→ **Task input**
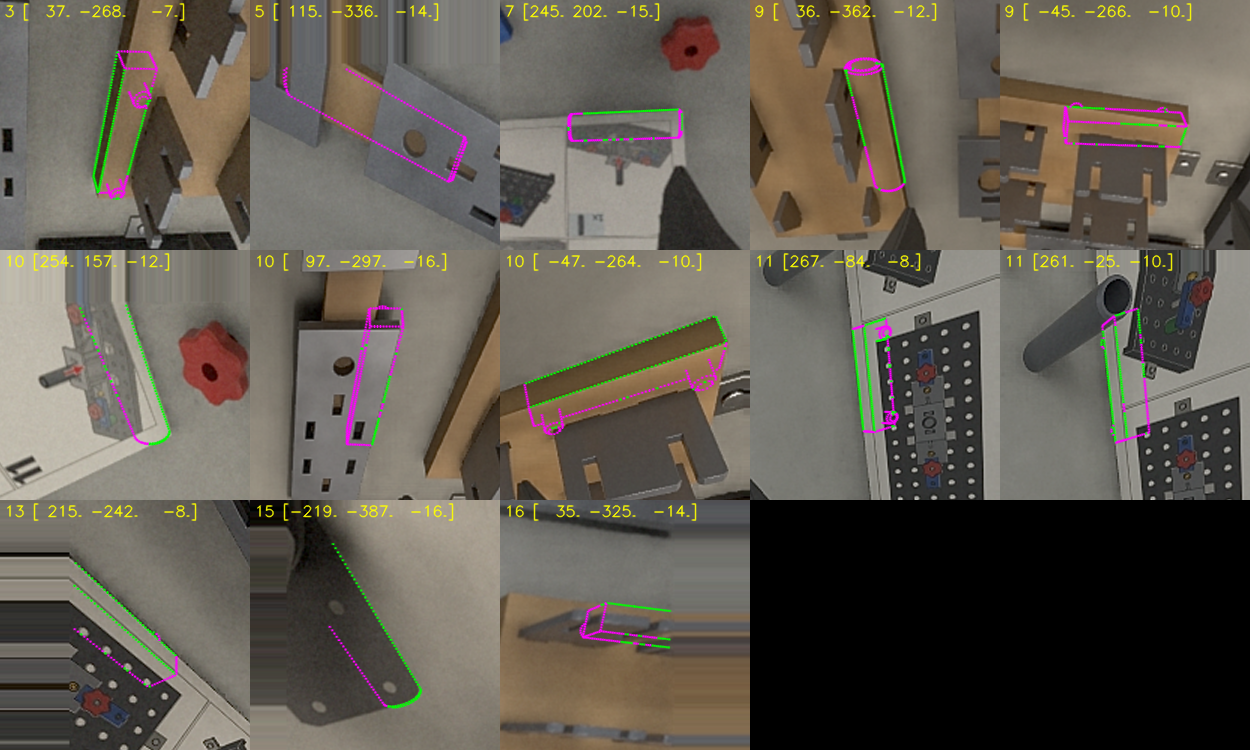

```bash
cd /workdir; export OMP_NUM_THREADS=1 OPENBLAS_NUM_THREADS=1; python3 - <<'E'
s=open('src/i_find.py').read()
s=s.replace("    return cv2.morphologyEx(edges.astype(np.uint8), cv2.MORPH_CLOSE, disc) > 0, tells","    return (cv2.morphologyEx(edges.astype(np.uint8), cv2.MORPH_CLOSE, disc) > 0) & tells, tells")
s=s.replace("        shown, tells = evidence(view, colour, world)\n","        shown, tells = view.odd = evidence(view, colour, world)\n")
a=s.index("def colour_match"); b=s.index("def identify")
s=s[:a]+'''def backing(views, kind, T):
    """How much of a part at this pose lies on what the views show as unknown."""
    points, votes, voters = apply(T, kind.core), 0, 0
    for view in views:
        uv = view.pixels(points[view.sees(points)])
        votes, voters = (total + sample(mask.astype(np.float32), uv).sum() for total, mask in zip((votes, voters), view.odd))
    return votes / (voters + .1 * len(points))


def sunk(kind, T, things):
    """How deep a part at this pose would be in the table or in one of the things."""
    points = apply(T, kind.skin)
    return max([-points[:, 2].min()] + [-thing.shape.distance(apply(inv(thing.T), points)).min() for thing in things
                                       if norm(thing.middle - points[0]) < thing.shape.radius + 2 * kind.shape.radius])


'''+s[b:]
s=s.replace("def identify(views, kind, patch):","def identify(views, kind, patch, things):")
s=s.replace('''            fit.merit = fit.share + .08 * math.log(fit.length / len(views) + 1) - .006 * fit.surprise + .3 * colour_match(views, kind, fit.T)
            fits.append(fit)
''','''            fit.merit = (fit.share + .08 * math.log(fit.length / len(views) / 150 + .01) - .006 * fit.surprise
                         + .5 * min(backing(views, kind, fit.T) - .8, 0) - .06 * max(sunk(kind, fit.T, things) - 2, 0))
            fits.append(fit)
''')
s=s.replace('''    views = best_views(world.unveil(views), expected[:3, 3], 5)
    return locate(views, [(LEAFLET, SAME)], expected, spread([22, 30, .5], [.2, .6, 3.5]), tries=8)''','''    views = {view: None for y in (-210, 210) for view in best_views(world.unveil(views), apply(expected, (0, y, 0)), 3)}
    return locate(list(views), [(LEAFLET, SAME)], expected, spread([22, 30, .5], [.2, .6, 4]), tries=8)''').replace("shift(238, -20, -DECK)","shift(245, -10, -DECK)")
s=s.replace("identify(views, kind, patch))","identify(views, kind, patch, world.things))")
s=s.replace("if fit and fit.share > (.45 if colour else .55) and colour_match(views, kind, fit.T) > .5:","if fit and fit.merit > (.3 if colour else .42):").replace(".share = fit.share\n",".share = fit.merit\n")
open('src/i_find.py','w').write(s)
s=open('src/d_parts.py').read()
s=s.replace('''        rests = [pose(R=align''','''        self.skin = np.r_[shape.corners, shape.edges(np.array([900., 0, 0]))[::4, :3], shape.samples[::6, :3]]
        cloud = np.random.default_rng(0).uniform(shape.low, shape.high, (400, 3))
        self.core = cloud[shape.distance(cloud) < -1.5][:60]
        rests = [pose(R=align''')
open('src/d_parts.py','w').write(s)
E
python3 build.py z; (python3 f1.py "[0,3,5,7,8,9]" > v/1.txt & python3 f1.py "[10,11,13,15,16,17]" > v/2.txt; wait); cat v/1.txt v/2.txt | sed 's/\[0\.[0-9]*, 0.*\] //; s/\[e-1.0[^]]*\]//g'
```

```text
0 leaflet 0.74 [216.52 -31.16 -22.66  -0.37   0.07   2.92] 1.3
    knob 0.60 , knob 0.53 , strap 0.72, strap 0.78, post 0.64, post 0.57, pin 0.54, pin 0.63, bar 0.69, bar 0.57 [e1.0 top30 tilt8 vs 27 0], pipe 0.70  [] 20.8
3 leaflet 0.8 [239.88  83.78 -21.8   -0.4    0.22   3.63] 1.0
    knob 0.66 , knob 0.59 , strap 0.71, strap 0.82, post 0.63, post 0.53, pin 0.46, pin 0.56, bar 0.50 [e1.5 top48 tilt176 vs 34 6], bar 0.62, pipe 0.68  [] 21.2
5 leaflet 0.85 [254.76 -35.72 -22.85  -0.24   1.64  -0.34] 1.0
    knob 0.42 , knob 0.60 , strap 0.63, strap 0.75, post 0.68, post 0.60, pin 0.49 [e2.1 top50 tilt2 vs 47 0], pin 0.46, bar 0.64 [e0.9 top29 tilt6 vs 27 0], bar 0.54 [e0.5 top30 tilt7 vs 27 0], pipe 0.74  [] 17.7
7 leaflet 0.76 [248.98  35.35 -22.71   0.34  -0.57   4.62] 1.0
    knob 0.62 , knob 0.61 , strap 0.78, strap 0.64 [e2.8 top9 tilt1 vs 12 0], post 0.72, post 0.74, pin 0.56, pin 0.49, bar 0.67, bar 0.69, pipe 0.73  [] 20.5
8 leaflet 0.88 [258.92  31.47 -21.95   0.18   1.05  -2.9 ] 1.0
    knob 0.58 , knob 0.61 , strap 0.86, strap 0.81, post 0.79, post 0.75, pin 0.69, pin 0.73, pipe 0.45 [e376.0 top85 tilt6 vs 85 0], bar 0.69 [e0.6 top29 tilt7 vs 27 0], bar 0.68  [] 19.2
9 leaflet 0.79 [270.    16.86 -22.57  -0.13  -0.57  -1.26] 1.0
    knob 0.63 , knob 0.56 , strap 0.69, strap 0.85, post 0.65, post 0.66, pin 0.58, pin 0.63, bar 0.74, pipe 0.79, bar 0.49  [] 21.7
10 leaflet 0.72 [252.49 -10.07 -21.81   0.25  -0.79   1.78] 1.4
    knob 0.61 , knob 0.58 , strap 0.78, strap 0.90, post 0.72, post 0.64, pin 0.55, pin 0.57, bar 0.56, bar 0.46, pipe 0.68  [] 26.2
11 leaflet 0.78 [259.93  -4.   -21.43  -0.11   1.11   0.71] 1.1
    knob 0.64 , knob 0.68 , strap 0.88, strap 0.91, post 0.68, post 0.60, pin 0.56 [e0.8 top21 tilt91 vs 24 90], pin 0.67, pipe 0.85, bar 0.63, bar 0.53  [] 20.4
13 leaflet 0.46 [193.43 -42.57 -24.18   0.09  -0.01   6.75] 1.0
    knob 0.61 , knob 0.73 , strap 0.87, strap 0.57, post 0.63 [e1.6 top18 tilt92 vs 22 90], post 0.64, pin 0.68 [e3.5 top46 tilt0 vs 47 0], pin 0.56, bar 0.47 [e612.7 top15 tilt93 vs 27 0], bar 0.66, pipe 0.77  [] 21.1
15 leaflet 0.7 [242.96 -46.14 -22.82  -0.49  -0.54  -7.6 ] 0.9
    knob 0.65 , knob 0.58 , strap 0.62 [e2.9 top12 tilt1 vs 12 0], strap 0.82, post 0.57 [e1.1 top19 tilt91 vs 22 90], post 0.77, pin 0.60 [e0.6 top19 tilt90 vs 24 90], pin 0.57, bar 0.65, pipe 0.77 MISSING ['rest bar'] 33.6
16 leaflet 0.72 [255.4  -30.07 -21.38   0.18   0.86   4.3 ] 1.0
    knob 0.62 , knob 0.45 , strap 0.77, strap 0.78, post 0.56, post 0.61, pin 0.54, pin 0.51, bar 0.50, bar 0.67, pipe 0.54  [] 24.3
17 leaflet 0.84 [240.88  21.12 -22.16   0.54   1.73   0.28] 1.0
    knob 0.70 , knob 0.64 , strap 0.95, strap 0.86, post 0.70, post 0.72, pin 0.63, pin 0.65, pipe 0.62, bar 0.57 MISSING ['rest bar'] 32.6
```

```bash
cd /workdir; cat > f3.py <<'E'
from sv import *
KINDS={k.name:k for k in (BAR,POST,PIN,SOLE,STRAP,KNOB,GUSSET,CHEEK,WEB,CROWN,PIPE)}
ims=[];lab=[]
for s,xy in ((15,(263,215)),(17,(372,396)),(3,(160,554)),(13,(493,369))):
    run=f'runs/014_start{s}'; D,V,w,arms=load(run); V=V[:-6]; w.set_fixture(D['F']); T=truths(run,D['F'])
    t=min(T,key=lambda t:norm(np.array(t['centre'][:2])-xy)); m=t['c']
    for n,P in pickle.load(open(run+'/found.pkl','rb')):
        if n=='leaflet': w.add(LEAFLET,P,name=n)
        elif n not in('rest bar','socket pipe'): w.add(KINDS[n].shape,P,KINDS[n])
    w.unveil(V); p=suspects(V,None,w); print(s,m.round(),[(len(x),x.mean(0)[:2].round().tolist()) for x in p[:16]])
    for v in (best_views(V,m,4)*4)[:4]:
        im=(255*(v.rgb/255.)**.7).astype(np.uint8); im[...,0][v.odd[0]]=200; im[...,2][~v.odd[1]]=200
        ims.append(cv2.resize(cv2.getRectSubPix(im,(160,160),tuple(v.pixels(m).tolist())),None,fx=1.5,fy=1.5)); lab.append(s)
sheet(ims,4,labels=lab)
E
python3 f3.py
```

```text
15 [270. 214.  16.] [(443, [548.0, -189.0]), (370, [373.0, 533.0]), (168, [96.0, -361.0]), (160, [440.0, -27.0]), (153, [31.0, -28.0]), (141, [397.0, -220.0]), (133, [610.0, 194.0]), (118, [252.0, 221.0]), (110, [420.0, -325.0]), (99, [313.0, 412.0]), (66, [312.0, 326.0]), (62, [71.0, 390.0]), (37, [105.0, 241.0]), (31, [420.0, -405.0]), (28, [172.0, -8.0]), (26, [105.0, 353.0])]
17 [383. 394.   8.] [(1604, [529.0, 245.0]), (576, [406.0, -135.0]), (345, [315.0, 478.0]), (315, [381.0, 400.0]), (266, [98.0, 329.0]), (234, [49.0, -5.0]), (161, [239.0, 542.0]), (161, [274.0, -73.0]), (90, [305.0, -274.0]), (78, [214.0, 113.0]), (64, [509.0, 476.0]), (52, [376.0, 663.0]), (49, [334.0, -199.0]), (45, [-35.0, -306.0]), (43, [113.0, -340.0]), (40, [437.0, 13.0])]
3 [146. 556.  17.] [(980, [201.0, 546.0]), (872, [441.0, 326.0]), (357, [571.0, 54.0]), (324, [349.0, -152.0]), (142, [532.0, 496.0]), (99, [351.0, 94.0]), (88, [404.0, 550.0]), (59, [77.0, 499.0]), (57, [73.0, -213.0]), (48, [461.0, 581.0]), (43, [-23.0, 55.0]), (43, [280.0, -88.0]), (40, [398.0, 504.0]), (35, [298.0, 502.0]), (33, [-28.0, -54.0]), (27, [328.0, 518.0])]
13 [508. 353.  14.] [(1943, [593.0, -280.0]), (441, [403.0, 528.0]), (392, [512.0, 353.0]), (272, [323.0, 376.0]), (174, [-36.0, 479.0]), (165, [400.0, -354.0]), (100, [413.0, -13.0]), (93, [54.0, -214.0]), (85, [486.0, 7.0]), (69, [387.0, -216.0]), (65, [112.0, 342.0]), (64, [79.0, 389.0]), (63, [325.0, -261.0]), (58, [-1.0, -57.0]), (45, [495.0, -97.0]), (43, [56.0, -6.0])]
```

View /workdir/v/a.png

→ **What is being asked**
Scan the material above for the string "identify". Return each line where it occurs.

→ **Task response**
a=s.index("def colour_match"); b=s.index("def identify")
s=s.replace("def identify(views, kind, patch):","def identify(views, kind, patch, things):")
s=s.replace("identify(views, kind, patch))","identify(views, kind, patch, world.things))")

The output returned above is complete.